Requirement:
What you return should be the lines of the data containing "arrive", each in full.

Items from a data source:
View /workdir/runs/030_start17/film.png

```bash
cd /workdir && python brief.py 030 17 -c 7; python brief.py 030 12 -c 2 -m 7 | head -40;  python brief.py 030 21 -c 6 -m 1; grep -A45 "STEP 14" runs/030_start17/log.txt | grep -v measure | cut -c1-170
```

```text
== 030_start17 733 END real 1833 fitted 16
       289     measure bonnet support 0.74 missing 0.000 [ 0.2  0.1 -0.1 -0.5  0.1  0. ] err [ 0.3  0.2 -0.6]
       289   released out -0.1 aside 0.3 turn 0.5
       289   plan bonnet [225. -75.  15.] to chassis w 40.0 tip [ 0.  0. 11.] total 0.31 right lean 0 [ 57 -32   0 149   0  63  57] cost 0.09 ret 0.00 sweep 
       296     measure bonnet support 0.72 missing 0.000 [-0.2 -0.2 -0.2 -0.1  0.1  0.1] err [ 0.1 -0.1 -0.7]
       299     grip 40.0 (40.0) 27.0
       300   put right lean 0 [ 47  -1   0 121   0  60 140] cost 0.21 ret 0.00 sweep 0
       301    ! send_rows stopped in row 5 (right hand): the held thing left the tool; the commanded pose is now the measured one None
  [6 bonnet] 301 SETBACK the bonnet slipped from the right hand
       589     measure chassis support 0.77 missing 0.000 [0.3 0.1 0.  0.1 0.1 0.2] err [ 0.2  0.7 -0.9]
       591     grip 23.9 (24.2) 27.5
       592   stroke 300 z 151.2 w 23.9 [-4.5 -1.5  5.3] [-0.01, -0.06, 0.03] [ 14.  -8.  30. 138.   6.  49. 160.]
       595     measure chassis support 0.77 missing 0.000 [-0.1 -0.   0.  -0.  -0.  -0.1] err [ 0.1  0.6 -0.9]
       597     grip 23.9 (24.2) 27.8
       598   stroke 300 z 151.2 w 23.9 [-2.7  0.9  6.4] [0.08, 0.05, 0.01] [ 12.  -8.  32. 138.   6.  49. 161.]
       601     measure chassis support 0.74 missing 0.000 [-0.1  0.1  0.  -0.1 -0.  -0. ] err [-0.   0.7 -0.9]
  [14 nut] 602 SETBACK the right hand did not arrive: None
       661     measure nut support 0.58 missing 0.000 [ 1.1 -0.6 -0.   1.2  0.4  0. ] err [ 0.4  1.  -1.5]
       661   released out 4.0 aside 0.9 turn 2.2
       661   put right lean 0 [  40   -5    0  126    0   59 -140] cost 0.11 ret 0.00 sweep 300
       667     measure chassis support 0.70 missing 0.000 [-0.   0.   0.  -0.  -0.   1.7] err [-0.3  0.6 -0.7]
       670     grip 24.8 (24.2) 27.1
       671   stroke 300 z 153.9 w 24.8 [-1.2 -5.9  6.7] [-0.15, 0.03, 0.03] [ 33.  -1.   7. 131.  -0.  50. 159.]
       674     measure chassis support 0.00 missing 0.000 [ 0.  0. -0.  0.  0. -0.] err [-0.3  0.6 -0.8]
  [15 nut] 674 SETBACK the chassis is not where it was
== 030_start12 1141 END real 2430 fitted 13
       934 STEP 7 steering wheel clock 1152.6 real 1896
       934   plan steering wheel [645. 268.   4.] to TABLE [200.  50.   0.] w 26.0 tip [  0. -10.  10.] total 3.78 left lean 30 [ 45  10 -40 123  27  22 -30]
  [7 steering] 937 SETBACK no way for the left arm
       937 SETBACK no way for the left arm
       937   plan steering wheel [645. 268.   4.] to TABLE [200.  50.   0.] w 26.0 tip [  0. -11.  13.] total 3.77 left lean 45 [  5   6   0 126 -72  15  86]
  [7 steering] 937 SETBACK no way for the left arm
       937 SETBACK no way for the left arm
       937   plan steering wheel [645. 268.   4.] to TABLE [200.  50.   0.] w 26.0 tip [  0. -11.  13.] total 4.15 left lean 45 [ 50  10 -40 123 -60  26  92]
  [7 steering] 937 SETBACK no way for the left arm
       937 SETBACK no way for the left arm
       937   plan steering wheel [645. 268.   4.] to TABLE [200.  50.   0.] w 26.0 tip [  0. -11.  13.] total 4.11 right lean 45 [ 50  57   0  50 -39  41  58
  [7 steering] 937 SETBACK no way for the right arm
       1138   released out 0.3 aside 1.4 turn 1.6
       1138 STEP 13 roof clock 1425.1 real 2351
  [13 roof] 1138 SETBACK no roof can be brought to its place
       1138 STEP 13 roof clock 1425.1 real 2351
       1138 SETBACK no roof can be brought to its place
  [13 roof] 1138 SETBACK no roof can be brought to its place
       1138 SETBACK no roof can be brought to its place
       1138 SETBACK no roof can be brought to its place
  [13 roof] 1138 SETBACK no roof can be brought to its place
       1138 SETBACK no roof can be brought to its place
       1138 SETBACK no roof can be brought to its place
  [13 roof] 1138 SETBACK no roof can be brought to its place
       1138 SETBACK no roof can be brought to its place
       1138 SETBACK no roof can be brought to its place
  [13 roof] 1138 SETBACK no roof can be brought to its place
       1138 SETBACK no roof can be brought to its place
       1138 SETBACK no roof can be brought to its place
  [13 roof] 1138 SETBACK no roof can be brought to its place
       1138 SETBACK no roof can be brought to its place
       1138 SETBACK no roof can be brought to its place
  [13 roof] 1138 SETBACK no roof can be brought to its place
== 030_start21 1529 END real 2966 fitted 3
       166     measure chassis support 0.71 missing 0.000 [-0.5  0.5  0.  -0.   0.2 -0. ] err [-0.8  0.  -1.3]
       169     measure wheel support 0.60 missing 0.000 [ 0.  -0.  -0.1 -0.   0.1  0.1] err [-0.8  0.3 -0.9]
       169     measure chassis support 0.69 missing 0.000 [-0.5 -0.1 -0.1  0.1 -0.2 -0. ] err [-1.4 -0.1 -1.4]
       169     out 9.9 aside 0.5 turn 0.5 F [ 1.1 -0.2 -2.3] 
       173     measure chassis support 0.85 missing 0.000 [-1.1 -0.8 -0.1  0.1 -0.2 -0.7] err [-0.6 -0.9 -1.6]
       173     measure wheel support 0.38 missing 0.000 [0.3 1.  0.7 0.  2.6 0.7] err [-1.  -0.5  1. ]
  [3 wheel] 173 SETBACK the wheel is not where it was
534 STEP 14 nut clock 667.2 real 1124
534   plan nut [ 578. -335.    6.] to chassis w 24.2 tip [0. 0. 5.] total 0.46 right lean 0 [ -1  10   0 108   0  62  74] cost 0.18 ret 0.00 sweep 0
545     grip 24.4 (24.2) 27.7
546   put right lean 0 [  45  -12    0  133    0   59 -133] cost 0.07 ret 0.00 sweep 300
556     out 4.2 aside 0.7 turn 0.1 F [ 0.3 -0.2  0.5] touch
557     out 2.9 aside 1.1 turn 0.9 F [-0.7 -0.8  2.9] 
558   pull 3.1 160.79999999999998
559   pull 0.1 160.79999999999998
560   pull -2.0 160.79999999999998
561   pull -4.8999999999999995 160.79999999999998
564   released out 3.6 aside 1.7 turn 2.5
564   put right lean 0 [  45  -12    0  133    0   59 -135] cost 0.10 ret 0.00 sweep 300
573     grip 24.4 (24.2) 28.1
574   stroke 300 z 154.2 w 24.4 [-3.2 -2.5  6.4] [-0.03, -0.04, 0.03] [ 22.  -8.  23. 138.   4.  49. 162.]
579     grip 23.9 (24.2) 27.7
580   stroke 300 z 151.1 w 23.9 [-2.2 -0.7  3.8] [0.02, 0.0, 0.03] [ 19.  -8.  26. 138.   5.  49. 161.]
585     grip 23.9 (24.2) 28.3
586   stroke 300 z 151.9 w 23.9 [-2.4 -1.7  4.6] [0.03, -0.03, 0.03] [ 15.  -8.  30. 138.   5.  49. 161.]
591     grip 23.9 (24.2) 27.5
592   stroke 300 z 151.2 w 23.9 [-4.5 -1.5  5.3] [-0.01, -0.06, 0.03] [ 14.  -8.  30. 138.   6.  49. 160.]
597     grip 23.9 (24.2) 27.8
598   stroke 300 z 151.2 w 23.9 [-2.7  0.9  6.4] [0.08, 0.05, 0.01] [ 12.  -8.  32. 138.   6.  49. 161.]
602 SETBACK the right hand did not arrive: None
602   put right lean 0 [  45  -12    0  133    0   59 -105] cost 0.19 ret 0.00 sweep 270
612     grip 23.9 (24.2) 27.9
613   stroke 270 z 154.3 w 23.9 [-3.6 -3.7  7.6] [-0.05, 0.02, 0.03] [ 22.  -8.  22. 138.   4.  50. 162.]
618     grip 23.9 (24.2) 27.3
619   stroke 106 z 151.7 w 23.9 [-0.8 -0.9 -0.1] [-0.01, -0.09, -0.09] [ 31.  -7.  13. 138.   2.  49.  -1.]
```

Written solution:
  [14 nut] 602 SETBACK the right hand did not arrive: None
602 SETBACK the right hand did not arrive: None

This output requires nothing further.